NAPOLYON VE KÜRKÇÜ

Napolyon’un Rusya’yı işgali sırasında birlikleri, sonsuza dek uzanıyormuş izlenimi veren kurak toprakların ortasındaki küçük bir kasabada çarpışıyorlarmış. Bir ara Napolyon farkına varmadan birliklerinden uzaklaşmış ve...

Napolyon'un Rusya'yı işgali sırasında birlikleri, sonsuza dek uzanıyormuş izlenimi veren kurak toprakların ortasındaki küçük bir kasabada çarpışıyorlarmış. Bir ara Napolyon farkına varmadan birliklerinden uzaklaşmış ve bunu fark eden Rus Kazaklarından bir grup, kendisini kasabanın sokaklarında kovalamaya başlamış. Napolyon, Kazakların eline düşmemek için canhıraş bir şekilde koşarken, yan sokaklardan birinde küçük bir kürkçü dükkanına dalıvermiş. Soluk soluğa dükkana girer girmez, kürkçüyü görmüş ve ona yalvarmaya başlamış. "Beni kurtar, kurtar beni! Nereye saklanabilirim?" Kürkçü, "Çabuk" demiş, "Şu köşedeki kürk yığınının altına gir." Napolyon un üstünü kürklerle iyice örtmüş.

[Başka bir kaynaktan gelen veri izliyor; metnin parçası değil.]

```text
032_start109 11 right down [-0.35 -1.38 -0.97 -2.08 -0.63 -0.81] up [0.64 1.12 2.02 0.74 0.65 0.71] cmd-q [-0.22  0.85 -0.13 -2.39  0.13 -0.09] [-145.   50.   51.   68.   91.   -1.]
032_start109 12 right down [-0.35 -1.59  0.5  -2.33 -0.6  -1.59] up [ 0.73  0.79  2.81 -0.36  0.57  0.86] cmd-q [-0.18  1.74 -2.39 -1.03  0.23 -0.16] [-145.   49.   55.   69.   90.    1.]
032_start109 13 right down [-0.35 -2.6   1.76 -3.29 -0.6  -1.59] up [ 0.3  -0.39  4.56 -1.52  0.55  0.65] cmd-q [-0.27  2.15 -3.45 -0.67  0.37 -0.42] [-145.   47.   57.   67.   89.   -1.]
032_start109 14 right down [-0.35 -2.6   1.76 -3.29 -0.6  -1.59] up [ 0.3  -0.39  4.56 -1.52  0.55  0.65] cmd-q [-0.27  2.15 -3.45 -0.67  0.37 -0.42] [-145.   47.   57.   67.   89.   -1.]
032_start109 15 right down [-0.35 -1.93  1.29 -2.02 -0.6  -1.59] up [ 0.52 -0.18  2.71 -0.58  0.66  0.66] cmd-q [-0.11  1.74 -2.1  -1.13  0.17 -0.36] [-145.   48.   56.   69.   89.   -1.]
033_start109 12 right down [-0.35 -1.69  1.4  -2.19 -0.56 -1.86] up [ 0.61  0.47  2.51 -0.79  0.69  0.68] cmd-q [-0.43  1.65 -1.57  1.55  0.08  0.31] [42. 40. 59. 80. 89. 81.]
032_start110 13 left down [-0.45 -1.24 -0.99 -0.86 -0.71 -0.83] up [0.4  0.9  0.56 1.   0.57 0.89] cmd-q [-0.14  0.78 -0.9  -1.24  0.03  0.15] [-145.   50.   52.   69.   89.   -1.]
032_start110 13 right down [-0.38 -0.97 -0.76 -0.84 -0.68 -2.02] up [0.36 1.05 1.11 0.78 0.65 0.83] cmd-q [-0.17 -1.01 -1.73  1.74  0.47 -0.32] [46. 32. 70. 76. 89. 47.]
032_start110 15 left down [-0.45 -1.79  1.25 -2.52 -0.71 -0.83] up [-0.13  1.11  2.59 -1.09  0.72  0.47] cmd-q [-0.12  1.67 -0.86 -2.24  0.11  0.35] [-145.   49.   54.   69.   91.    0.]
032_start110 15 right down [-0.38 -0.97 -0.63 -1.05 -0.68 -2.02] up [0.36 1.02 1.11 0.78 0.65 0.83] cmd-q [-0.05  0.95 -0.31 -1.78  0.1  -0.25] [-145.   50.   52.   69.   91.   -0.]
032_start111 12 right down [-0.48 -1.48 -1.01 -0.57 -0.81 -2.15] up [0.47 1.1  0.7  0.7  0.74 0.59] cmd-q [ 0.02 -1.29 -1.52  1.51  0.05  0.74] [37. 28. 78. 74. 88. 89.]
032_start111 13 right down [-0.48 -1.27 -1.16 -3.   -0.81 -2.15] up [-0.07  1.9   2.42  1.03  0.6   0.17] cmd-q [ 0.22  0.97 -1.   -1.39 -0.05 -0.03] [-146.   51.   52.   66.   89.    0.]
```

Kürkçü tam işini bitirmiş ki, kapısı açılmış ve Kazaklar içeriye dalmışlar. "Nerede o?" diye bağırıyorlarmış. "Buraya girdiğini gördük." Kürkçünün inkar etmesine karşın, Napolyon'u bulmak için dükkanın altını üstüne getirmişler. Kürk yığınına kılıçlarını sokmuşlar, ama Napolyon'a isabet ettirememişler ve sonra da ikna olup, çıkıp gitmişler..
Bir süre sonra Napolyon kürklerin altından çıkmış ve tam o sırada Napolyon un askerleri kapıya gelmişler. Kürkçü Napolyon'a dönmüş ve ürkek bir sesle ona, "Bu soruyu bu kadar büyük bir insana sorduğum için beni bağışlayın ama, o kürk yığınının altında saklanmak ve bir an sonra, o anın son anınız olacağını bilmek nasıl bir duyguydu ?"
Napolyon söyle bir toparlanmış ve kürkçüye gayet soğukkanlı bir ifadeyle, "Böyle bir soruyu bana, İmparator Napolyon'a nasıl sorarsın? Askerler, bu küstah adamı alın, gözlerini kapatın ve hemen öldürün. Ateş emrini bizzat kendim vereceğim!"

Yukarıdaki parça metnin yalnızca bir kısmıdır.